Fan Chenguang, Ip Kevan, Söll Dieter
Department of Chemistry and Biochemistry, University of Arkansas, Fayetteville, AR, USA.
Department of Molecular Biophysics and Biochemistry, Yale University, New Haven, CT, USA.
FEBS Lett. 2016 Sep;590(17):3040-7. doi: 10.1002/1873-3468.12333. Epub 2016 Aug 11.

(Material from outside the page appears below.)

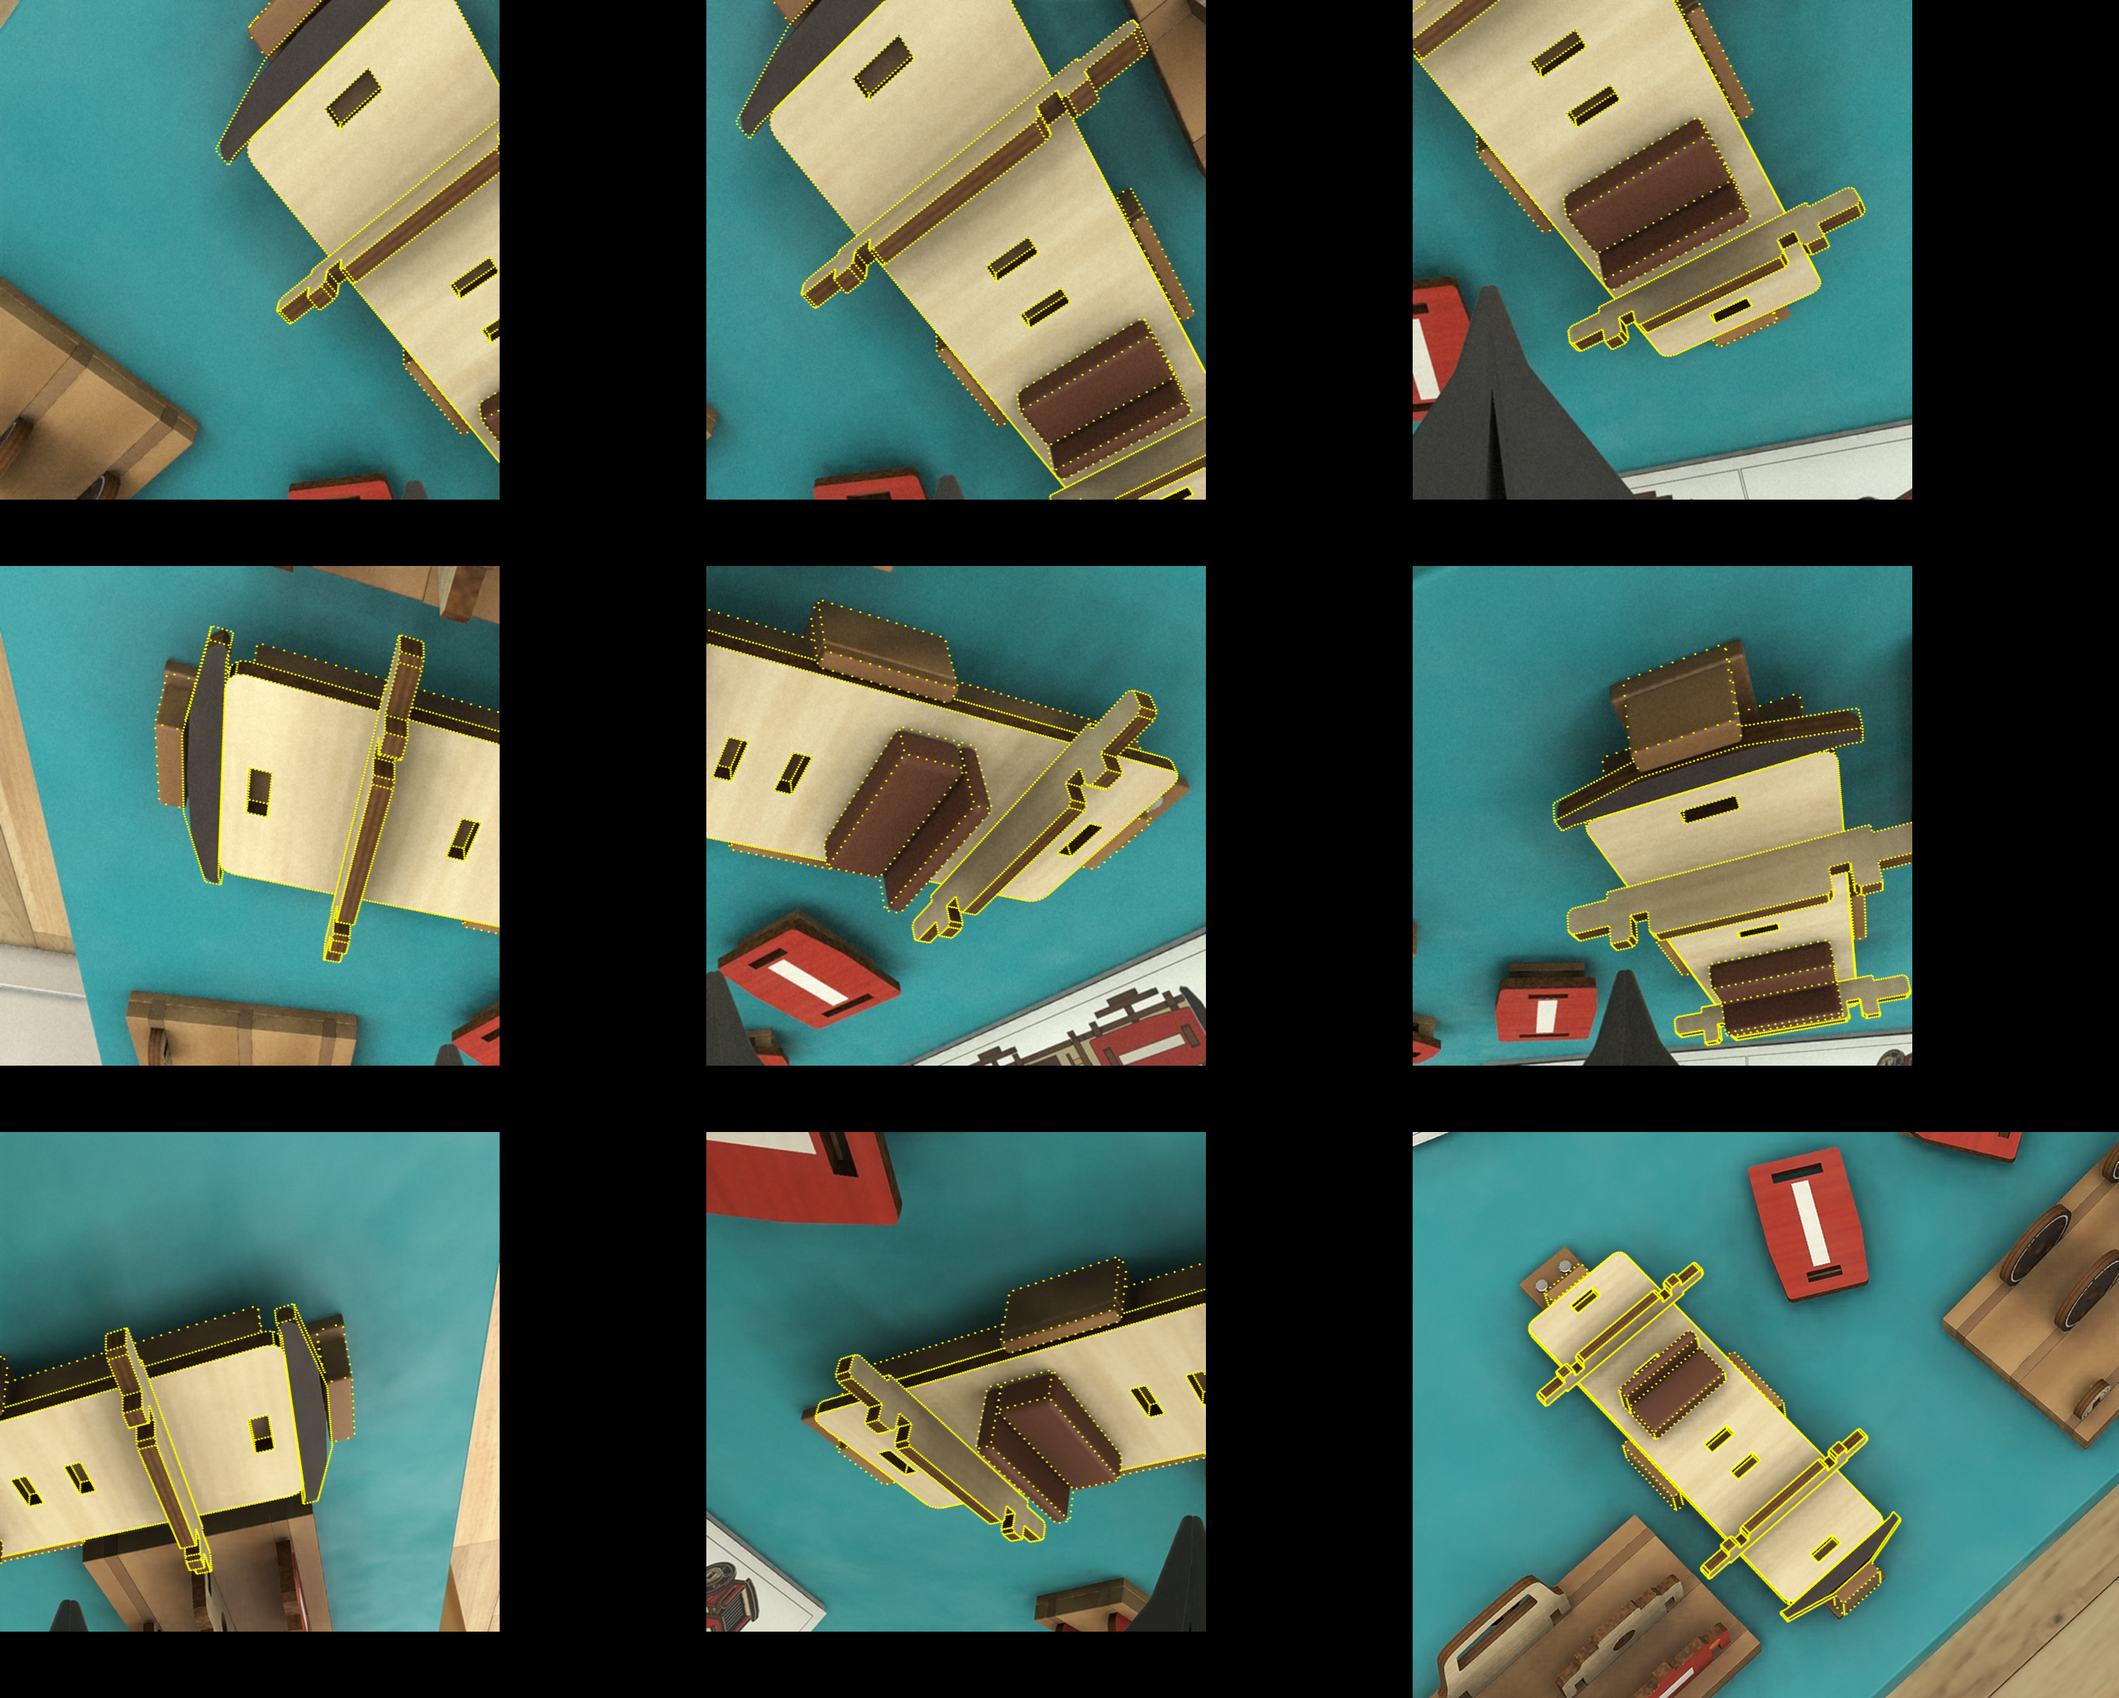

Protein phosphorylation is one of the most important post-translational modifications in nature. However, the site-specific incorporation of O-phosphotyrosine into proteins in vivo has not yet been reported. Endogenous phosphatases present in cells can dephosphorylate phosphotyrosine as a free amino acid or as a protein residue. Therefore, we deleted the genes of five phosphatases from the genome of Escherichia coli with the aim of stabilizing phosphotyrosine. Together with an engineered aminoacyl-tRNA synthetase (derived from Methanocaldococcus jannaschii tyrosyl-tRNA synthetase) and an elongation factor Tu variant, we were able to cotranslationally incorporate O-phosphotyrosine into the superfolder green fluorescent protein at a desired position in vivo. This system will facilitate future studies of tyrosine phosphorylation.
蛋白质磷酸化是自然界中最重要的翻译后修饰之一。然而,体内将O-磷酸酪氨酸位点特异性掺入蛋白质的情况尚未见报道。细胞内存在的内源性磷酸酶可将磷酸酪氨酸作为游离氨基酸或蛋白质残基进行去磷酸化。因此,我们从大肠杆菌基因组中删除了五种磷酸酶的基因,目的是稳定磷酸酪氨酸。结合一种工程化的氨酰-tRNA合成酶(源自嗜热栖热菌酪氨酸-tRNA合成酶)和一种延伸因子Tu变体,我们能够在体内将O-磷酸酪氨酸共翻译掺入到超折叠绿色荧光蛋白的期望位置。该系统将促进未来对酪氨酸磷酸化的研究。